Ponte d’oro: 8 dicembre dei record Mercatini oltre quota mezzo milione

Centotrentamila presenze solo ieri, muro invalicabile sul Corso. Rallentamenti in A1 all’entrata e all’uscita. La beneficiata di locali e bar, circolazione e sistema della sosta in ginocchio. Code dappertutto

Migration

di Alberto Pierini

AREZZO

"Socia, ma Arezzo non dicevano che era una città tranquilla?": quattro turisti romagnoli si divorano una schiacciata con la mortadella all’inizio di via Bicchieraia. Seduti in un angolo, a due metri dalla pazza folla. Che continua a stringere d’assedio il centro. Il ponte parla solo aretino. Un assalto senza sosta, dalle 10 di mattina, minuto più minuto meno, fino alla tarda serata.

La Città di Natale piazza sul ponte un ruggito da Metro Goldwin Mayer: non puoi seguire in diretta l’andamento turistico delle altre piazze delle feste ma è chiaro che di qui passa il mondo.
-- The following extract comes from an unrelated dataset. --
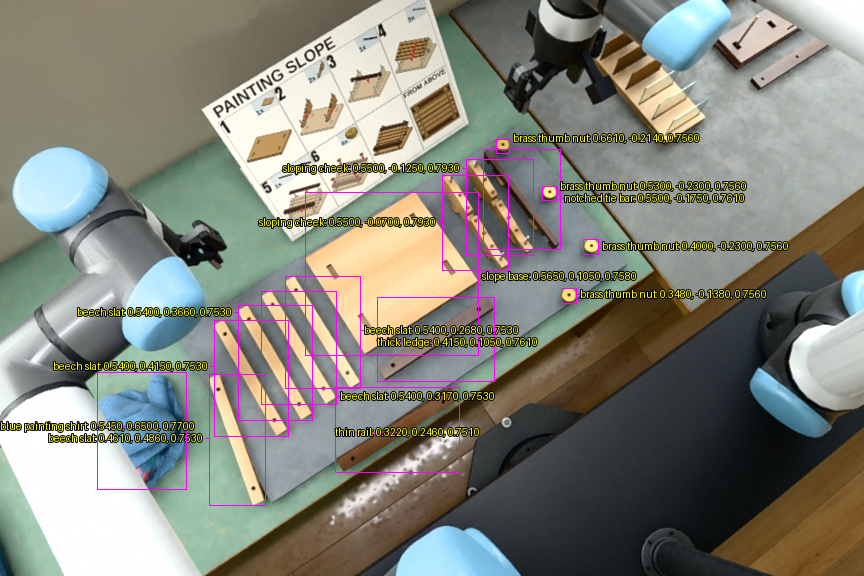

UN fiume in piena di turisti. Parte sbucano dalle scale mobili, il resto dal Rossellino, piazza della Badia e dalla parte bassa del Corso. I primi segnali erano arrivati dall’autostrada, che la mattina segnalava rallentamenti fino ad un chilometro di coda tra Monte San Savino e Arezzo. E stavolta la causa era davvero una sola: il Natale.

Gli ultimi segnali in serata: gli incolonnamenti per uscire dal casello, uniti alla coda al piccolo passo sugli otto chilometri del raccordo. Arezzo c’è e comincia a farsi vedere. Il richiamo contagioso dei mercatini tirolesi si accompagna ad un percorso nel quale nessuno ha il tempo di fiatare.

Perfino i banchi dei produttori sotto i Portici, un classico dei sabati di Fiera esteso anche al Natale. Intorno alle 14.30 conti 35 persone in coda per un panino alla porchetta, uno dei pochi gusti che trovi solo lì, essendo stati esclusi dal mercatino del Prato e avendo poco a che spartire con quello tirolese. Ci sono anche i tartufi, con un bel gruzzolo di clienti perfino loro. Un colpo d’occhio senza stecche. Ma che trova comunque la punta dal Canto de’ Bacci in su.

Da lì non si passa. E si passa solo di profilo, stile antico Egitto, sia in via Seteria che in via Vasari, le direzioni più o meno obbligate di uscita e di entrata di piazza Grande. Nella quale non ti muovi. L’unica scelta è quella di assecondare la folla, seguirne i movimenti e farti trasportare da un banco all’altro.

La Città di Natale pesca sul ponte il suo risultato più importante: almeno 130mila presenze, roba da far impallidire città turistiche più affermate della nostra e di riscrivere i diari di bordo delle gite fuori porta.

Il totale complessivo supera il mezzo milione da quel 18 novembre, il debutto sotto la pioggia. E lo supera pur avendo annacquato due o tre giornate chiave, proprio tra i fulmini del maltempo.

Ma la formula è inossidabile e travolgente. Al Prato tutti sono sotto assedio, in via Bicchieraia c’è il passeggio insistito di chi cerca di evitare la calca del Corso, via Cesalpino torna alle punte di altre epoche. I locali hanno finito il loro margine di assorbimento. Perché sopra il tutto esaurito c’è solo un altro esaurito. Se non trovi camere le vai a cercare fuori, in provincia o altrove. Se non trovi da mangiare vai in periferia. Se il traffico si inchioda stai fermo.

Il massimo successo corrisponde ad un campanello d’allarme. Ci sono gruppi che girano per trovare un posto alla macchina un’ora e mezzo, ad un passo dalla resa. I bagni sono aumentati (a parte gli jellatissimi di via Bicchieraia già guasti) ma già non bastano più. I ristoranti oltre quattro turni a tavola non possono andare. Capitoli da riscrivere nel 2023: non per perfezionismo ma perché non è detto che la voglia di superare i disagi sia sempre la stessa e quindi non perdere la priorità acquisita.

I nuovi arrivati nel chiostro del Petrarca, artigiani soprattutto della gastronomia, si dividono tra torme di clienti. Da piazza Grande vedi sbucare i titolari o i dipendenti dei banchi per andare a trovare pane e viveri. I rifornimenti sono agli sgoccioli, il ponte continua, il Natale è una macchina implacabile. Socia, ma non era una città tranquilla?